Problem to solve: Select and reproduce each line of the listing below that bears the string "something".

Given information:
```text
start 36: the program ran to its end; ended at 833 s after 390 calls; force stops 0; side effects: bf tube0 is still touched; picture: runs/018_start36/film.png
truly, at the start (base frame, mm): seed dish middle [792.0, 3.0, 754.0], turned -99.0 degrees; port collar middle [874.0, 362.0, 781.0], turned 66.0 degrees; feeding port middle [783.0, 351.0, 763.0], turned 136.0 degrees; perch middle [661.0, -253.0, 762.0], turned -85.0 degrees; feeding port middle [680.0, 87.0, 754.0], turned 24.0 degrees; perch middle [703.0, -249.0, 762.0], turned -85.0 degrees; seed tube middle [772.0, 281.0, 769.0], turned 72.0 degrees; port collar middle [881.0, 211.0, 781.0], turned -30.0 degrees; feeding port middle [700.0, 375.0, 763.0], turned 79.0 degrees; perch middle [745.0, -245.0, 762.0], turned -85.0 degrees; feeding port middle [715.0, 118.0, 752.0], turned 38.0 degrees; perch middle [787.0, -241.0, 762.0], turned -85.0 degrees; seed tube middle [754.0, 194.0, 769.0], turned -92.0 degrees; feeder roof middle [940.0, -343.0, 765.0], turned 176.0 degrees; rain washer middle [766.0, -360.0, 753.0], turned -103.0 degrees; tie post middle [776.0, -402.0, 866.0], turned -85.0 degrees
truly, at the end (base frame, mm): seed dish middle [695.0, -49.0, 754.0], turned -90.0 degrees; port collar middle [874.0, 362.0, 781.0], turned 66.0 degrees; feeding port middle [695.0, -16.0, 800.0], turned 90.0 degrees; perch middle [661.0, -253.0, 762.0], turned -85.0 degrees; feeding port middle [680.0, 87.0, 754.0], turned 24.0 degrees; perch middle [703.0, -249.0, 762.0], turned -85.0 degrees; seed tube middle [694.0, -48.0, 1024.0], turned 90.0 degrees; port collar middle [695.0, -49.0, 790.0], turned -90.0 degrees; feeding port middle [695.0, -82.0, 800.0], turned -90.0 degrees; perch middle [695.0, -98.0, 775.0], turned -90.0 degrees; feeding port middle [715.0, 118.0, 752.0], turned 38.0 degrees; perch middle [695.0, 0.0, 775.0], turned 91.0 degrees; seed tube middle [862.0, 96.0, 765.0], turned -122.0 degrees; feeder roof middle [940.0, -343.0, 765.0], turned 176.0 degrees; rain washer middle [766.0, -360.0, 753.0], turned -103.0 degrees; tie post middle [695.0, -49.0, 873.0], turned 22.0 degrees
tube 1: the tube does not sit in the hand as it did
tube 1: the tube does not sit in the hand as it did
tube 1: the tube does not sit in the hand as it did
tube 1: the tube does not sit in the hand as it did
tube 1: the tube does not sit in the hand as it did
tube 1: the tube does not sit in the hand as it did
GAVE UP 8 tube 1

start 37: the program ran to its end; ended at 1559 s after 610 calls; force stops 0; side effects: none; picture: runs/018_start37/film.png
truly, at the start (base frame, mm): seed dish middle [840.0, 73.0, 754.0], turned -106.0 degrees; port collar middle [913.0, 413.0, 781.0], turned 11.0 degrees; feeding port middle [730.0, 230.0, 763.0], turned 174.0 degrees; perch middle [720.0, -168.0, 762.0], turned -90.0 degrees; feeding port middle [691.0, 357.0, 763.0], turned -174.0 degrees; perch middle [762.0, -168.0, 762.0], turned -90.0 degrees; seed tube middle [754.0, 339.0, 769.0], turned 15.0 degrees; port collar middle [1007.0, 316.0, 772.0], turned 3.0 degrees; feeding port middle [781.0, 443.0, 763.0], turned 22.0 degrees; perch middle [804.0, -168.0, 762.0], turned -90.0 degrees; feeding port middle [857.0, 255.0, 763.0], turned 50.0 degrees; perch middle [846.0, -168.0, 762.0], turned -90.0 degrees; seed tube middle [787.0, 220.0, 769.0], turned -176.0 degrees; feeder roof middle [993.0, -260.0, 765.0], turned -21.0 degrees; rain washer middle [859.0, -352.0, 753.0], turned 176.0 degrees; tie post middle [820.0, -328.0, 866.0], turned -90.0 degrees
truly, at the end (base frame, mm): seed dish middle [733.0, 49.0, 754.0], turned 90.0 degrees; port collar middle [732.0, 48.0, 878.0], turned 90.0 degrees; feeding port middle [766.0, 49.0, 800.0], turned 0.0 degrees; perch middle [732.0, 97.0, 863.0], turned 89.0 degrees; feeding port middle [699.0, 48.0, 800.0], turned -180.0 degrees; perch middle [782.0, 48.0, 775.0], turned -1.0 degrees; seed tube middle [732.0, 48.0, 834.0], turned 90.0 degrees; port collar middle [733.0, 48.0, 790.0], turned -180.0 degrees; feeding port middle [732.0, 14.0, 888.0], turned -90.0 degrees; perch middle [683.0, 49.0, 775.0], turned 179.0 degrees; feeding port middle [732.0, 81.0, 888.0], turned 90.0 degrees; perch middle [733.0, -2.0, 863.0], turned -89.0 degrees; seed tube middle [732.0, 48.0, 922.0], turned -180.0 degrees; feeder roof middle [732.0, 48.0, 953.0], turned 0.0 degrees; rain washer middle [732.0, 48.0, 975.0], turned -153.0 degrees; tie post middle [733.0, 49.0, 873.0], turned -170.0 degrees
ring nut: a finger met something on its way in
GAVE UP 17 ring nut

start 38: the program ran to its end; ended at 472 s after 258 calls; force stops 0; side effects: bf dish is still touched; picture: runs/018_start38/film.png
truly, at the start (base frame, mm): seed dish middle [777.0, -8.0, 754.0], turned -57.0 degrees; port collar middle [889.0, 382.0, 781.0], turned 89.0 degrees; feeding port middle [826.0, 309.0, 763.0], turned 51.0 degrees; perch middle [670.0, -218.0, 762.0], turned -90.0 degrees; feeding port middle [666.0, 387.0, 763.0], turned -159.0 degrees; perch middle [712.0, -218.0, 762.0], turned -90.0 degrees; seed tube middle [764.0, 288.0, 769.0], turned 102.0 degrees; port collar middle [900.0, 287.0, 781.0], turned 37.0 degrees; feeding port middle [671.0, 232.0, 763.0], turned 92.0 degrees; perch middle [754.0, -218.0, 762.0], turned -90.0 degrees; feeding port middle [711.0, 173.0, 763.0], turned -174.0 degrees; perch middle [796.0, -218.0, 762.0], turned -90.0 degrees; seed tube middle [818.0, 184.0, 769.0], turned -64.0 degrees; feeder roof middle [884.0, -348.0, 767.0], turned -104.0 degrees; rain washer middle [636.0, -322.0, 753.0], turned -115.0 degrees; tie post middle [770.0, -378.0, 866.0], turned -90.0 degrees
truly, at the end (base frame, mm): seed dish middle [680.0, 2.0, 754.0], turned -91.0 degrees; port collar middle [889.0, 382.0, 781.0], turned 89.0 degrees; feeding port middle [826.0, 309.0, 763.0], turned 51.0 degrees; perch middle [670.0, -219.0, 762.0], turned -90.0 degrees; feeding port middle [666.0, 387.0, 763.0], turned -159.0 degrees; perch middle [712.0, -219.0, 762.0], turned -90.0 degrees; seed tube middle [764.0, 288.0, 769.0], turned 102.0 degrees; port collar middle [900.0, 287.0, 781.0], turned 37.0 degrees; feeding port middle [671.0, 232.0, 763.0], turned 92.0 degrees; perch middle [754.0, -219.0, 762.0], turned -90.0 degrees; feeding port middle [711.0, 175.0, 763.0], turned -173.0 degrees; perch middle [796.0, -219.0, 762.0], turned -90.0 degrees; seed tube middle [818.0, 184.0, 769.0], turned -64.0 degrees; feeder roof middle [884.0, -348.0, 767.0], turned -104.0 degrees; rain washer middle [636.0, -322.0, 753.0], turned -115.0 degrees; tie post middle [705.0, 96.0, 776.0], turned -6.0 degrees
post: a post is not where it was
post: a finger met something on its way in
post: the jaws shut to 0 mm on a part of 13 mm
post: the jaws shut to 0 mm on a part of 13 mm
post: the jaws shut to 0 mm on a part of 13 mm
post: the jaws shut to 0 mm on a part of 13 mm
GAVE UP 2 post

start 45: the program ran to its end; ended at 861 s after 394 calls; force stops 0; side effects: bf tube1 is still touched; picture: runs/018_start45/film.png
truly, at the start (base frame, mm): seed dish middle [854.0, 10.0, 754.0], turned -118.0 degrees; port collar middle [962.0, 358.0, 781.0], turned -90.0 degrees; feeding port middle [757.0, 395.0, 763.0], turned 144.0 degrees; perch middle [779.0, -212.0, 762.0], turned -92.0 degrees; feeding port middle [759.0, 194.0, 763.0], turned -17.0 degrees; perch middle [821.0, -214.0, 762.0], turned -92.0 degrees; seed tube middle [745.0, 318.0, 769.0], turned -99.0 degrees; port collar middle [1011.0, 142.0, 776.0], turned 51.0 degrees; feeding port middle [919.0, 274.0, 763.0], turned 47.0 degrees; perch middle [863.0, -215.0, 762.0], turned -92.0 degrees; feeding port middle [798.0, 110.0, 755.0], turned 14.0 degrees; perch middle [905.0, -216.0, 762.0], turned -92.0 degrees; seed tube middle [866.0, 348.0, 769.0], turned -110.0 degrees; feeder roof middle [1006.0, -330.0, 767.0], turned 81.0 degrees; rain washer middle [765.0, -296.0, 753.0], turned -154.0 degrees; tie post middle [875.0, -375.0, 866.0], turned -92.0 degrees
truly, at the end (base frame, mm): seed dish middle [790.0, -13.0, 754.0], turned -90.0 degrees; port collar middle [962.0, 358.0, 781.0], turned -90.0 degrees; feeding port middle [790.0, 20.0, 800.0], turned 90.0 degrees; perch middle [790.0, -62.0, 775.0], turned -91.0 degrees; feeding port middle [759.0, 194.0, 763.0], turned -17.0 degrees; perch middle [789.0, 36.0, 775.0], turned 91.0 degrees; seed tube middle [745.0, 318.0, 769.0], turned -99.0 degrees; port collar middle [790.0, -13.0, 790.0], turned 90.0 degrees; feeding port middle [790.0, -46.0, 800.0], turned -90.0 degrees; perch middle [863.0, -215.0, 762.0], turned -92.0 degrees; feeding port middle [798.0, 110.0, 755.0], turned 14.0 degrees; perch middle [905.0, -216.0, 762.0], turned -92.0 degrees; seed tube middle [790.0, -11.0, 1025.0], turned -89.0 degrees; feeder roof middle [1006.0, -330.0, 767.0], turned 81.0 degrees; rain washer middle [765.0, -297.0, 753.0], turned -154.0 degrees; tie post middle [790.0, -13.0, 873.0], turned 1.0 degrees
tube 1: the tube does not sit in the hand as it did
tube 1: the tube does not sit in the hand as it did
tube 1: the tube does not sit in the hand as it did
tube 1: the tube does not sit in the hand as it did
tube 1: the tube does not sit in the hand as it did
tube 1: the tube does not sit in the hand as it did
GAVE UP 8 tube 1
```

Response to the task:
ring nut: a finger met something on its way in
post: a finger met something on its way in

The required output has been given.